13 Eylül 2009 Pazar

Göz Gözü Görür Olsun!


Kamra- Geçen seneki şampiyonluk buruk bir şampiyonluktu bizim için. Taraftarız. Takımımız yenince mutlu kaybedince kahroluyoruz. Şampiyonluktan daha büyük sevinç yok ama işte 'ama'sı var. Oynadığı futbol zevk vermeyen, ezeli rakiplerine ve şampiyonluk iddiası bulunan takımlara yenilen, şampiyonluk iddiasını kendi futboluyla değil, rakiplerinin iddiasız takımlara kaybettiği puan hesaplarına bağlı olan bir takımdı Beşiktaş. Yine de bir takım iskeleti kurulmuş gibi görünüyordu. Ama sadece görüntü. Temel endişemiz başkan ve yönetimdi. 6 yıllık başkanlığında bizi hep utandıran, yanlış ve pahalı transerlerle, teknik direktör tercihleriyle ve bu tercihlerin arkasında durmamasıyla, saçma sapan iddia ve demeçlerle Beşiktaş'ı rezil eden Demirören'in geçen seneki şampiyonlukla prim kazanması şampiyonluk sevincindeki burukluktu.

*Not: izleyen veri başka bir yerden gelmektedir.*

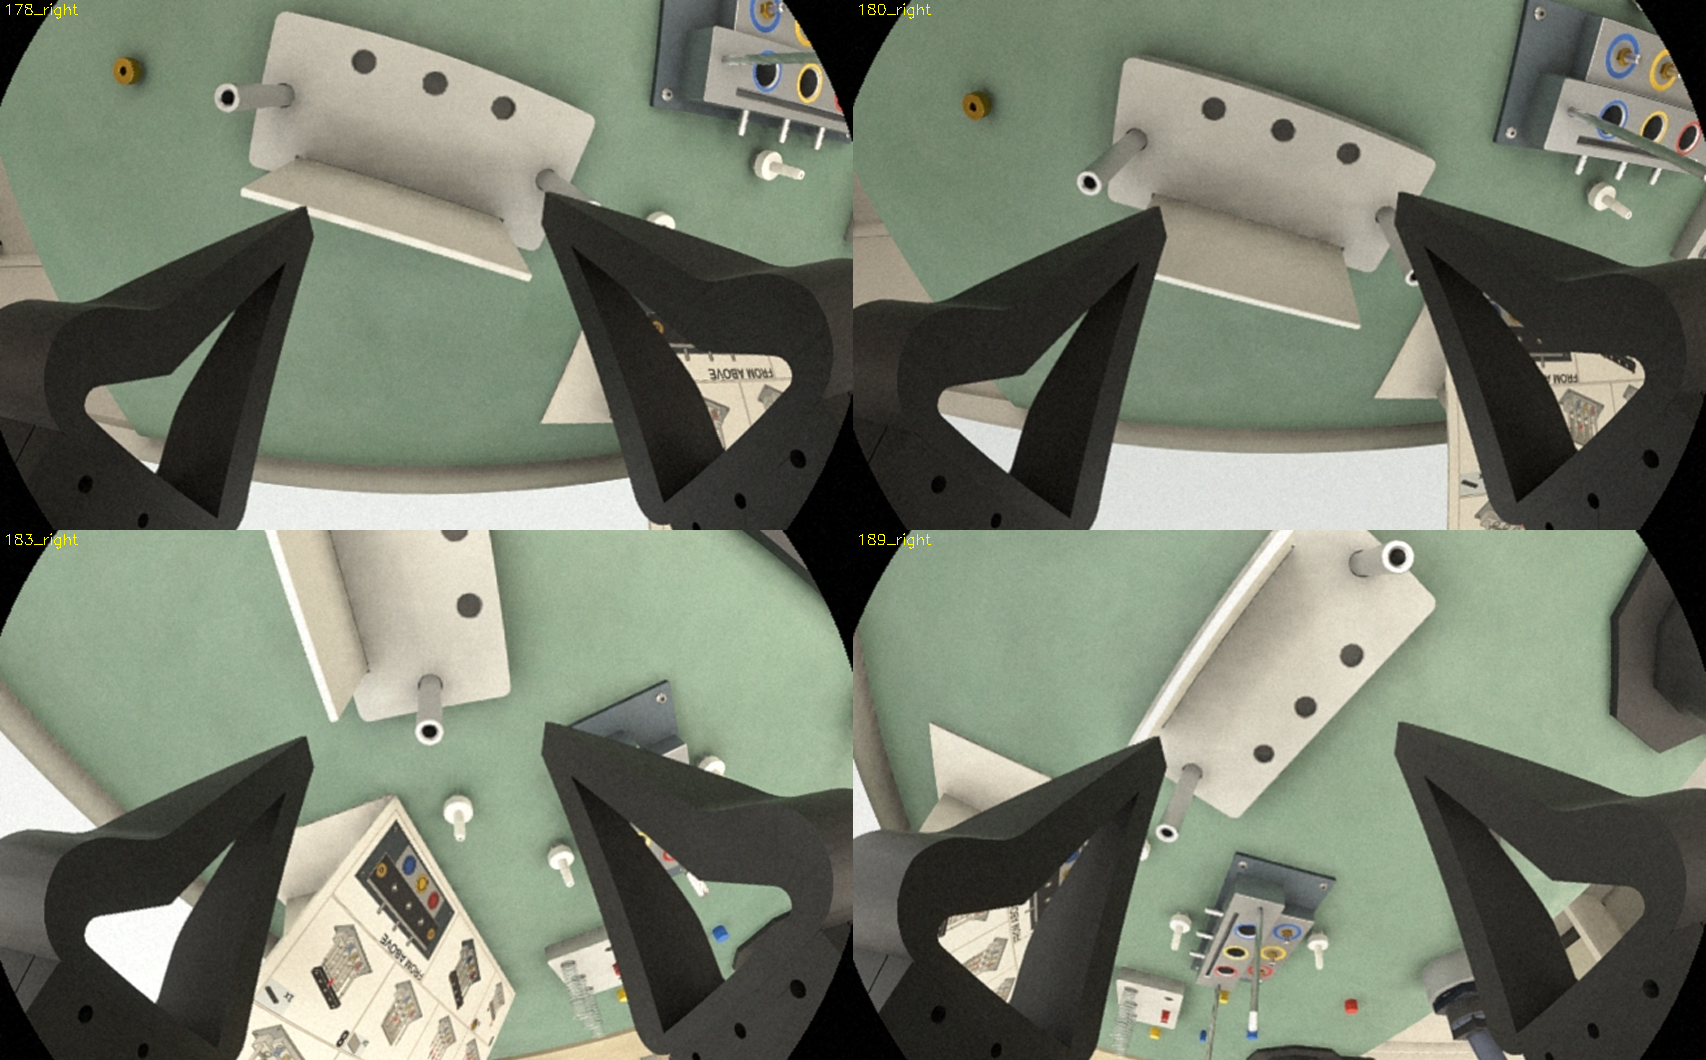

Bu buruk sevinçle başladı yeni sezon ve her maçta biraz daha arttı. Mustafa Denizli'nin 'ben futbolu çok iyi bilirim' havaları, kehanet merakı burukluğumuzun, sinire öfkeye dönüşmesinde pay sahibi kuşkusuz. Çünkü biz futbola, futbol ligine bir matematik oyunu olarak bakan, kaybettiği maçları, puanları mazur göstermek adına sahaya çıkmadan maçlar, puanlar kazanan, 10. hafta, 25. hafta kehanetlerinde bulunan bir teknik direktör istemiyoruz. Kehanet başkanların işi (bkz. 21:45 Adnan Polat örneği) teknik direktörlerin değil. Biz takımına iyi futbol oynatan, maç kazanan teknik direktör istiyoruz.

Mustafa Denizli garip işler yapıyor. Kendisini eleştirenleri leş kargası, yol gösterenleri kılavuz karga olmakla itham ediyor. O halde biz de karga olmaktan sakınarak birkaç soru sormakla yetinelim sadece:

Kalenizde genç ve yetenekli bir kaleci var ve gol yemiyorsunuz. Neden artık futbol hayatının kışına girmiş bir kaleciyi, uzun bir sakatlık döneminin sonunda önemli bir derbi maçında görev veriyorsunuz?

4 haftadır bal yapmaz arı gibi koşuşturup duran Nihat'ta bu ısrar niye? Nihat'ın psikolojisi, aldığı transfer ücretinin yükünü üzerinden atması Beşiktaş'tan daha mı önemli?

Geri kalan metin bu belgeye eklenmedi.